PARIS — Voters from the eight towns in SAD 17 will deliberate and vote on a proposed $36.5 million budget Thursday night. The meeting begins at 7 p.m. in the Forum at the Oxford Hills Comprehensive High School in Paris.
The spending package is 1.2 percent more than this fiscal year but will not increase town assessments.
It must be approved by voters in a two-step process that begins Thursday with the approval of a 17-article warrant and continues next Tuesday, June 9, with a referendum. That second yes-or-no vote will reaffirm the action taken Thursday night.
Voters will only have an opportunity to see the budget numbers and amend them at Thursday night’s meeting.

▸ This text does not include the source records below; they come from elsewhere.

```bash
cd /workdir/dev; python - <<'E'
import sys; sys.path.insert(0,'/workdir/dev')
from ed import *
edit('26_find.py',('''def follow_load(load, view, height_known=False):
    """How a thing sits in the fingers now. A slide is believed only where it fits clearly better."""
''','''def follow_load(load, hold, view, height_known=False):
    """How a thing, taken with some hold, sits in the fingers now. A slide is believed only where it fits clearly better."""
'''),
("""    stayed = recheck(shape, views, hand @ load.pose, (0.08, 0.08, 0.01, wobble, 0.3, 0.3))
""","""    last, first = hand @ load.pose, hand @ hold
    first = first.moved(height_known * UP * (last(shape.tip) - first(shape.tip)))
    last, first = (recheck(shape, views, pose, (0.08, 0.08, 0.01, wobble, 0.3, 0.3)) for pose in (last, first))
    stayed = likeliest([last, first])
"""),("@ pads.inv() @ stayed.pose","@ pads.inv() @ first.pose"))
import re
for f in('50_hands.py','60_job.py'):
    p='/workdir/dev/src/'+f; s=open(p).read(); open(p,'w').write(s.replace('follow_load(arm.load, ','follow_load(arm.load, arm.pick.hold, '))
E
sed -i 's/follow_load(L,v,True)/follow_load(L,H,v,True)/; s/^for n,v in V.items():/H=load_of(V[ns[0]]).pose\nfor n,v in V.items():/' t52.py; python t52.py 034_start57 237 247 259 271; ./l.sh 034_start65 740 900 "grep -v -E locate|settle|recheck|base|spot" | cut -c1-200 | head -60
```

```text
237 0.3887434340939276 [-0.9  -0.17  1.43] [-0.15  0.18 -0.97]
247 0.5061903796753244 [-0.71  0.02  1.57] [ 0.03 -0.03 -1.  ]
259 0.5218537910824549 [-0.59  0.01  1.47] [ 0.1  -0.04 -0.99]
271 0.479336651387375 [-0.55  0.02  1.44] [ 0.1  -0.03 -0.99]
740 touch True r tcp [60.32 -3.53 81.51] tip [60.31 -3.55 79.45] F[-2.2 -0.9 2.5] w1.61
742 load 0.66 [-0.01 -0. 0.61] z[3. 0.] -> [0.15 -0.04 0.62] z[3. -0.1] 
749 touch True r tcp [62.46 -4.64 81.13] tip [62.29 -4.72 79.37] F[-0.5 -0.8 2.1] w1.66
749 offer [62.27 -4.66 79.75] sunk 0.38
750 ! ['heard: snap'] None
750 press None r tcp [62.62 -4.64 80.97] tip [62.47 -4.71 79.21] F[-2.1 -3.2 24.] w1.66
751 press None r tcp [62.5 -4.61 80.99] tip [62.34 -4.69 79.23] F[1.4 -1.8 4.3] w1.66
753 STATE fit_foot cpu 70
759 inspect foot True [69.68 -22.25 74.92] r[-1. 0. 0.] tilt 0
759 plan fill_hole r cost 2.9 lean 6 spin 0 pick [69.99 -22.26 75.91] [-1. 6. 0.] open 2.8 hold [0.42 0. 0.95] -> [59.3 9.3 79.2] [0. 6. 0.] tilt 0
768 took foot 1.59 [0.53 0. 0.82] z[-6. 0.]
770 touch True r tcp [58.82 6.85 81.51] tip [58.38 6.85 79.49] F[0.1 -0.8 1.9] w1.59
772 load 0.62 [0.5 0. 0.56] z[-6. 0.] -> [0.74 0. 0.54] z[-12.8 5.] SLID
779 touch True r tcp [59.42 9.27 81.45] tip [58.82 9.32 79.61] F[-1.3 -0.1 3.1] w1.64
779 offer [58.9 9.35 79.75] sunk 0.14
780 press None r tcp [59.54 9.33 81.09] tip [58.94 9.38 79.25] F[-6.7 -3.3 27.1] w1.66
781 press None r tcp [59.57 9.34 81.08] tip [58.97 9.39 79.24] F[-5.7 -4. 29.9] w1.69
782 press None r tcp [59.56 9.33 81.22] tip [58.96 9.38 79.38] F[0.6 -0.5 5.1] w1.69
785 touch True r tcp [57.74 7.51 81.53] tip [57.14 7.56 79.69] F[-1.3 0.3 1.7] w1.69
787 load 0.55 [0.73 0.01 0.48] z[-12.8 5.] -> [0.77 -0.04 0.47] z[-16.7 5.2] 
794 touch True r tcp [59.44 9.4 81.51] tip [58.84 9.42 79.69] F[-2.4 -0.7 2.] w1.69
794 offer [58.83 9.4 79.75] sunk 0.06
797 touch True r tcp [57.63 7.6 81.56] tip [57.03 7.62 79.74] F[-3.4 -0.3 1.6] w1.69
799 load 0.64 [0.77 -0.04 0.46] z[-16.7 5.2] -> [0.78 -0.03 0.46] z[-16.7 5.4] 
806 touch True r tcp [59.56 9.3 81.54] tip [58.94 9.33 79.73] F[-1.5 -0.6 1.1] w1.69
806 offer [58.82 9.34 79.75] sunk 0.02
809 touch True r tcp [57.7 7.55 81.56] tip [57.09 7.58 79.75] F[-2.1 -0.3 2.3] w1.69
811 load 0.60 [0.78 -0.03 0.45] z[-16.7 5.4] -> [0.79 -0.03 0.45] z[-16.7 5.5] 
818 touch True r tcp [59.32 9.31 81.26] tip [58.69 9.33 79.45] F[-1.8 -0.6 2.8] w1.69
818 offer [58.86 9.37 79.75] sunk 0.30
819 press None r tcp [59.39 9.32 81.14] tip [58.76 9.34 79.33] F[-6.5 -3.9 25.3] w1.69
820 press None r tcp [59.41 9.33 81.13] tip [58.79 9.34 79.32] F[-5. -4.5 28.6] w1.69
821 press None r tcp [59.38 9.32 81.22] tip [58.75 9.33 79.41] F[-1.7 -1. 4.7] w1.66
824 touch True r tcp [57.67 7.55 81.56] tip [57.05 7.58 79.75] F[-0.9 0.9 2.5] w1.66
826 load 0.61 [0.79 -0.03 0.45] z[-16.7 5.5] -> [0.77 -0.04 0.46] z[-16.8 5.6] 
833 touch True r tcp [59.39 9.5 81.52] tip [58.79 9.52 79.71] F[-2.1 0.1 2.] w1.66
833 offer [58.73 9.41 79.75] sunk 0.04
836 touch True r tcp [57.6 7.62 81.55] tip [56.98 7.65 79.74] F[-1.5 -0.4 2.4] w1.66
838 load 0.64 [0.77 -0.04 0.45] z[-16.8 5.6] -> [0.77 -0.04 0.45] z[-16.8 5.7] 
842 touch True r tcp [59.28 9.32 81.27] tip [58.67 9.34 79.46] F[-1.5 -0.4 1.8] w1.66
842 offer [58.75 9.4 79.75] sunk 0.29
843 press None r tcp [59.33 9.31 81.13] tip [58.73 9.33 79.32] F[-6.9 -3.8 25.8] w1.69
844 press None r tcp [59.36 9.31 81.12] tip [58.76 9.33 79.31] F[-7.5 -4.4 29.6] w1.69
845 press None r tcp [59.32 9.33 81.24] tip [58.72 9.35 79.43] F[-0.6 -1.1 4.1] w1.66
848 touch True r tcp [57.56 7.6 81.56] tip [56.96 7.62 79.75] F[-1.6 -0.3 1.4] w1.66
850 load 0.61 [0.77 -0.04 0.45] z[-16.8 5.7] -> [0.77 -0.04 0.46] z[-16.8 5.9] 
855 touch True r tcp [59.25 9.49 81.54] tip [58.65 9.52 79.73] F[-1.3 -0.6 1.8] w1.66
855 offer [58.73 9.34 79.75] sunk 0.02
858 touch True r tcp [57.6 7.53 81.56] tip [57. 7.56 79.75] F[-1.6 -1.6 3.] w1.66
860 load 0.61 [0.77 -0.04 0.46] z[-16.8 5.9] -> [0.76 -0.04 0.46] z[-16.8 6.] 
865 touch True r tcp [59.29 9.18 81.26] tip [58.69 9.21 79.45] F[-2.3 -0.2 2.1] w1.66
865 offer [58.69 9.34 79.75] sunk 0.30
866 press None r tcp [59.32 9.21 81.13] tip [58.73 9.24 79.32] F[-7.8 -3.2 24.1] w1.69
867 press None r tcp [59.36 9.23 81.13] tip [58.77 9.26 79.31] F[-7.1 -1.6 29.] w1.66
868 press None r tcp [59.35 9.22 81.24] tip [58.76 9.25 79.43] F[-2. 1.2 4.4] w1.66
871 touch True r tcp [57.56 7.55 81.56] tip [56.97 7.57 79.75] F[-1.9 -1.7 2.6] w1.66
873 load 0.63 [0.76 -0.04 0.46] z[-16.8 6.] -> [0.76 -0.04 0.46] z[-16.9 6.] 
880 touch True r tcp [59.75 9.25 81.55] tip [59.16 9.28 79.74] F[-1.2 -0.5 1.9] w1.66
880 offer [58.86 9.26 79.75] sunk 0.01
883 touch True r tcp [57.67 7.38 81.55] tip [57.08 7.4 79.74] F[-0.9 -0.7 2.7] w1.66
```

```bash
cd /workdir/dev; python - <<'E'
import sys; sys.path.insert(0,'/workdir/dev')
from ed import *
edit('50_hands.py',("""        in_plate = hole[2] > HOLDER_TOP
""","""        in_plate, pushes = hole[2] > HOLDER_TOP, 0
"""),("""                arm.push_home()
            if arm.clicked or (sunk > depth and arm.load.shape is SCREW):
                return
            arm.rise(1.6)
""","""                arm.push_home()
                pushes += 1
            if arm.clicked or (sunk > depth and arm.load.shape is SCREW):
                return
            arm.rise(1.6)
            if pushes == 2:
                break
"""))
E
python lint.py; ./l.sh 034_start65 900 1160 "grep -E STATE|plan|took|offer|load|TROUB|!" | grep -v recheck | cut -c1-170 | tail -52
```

“Change can only happen Thursday night,” Superintendent Mark Eastman said Tuesday. The budget can be increased or decreased, but Eastman said he will advocate for voters to stick with the Budget Committee’s number obtained after many months of work.
On Friday, school officials will deliver the final voter approved budget numbers to town halls so they can be posted at the polling places. On Tuesday, voters will be able to review the numbers again at their polling places prior to entering the voting booth, Eastman said. There will be no number attached to the ballot question. Because the budget number can change Thursday night, absentee ballots can not be turned in to the town until Friday, the day after voters approve the final number.
Business Manager Cathy Fanjoy said the first 11 articles on the warrant are the total budget. They detail the amount of money that will be authorized for various areas, including:
• Regular instruction, $13.7 million.
• Special education, $3.2 million.
• Career and technical education, $3.1 million.
• Transportation and buses, $2.4 million.
• School administration, $2.1 million.
• Facilities maintenance, $3.5 million.
The budget includes money for a new teaching position to address a significant increase in second-graders, the addition of a behavioral intervention program at Oxford Elementary School and the expansion of a life-skills program at the Oxford Hills Comprehensive High School.
Budget reductions were made in areas such as staff development and capital improvements to keep local taxpayers’ cost of the budget from increasing.
“We are under EPS (Essential Programs and Services) this year. Spending is less than the model calls for,” Eastman said of the state’s recommended funding formula for student education.
Voters will also be asked to authorize school officials to expend the American Recovery and Reinvestment Act money that was received earlier this year. Because this is the first time voters have had to deal with the stimulus money, Eastman said the school’s attorneys suggested that the process be as open and transparent as possible and therefore the money was made a separate line item.
Voters will also be asked to approve money needed to pay the annual debt service and authorize funding for the technical and career school budget and adult education.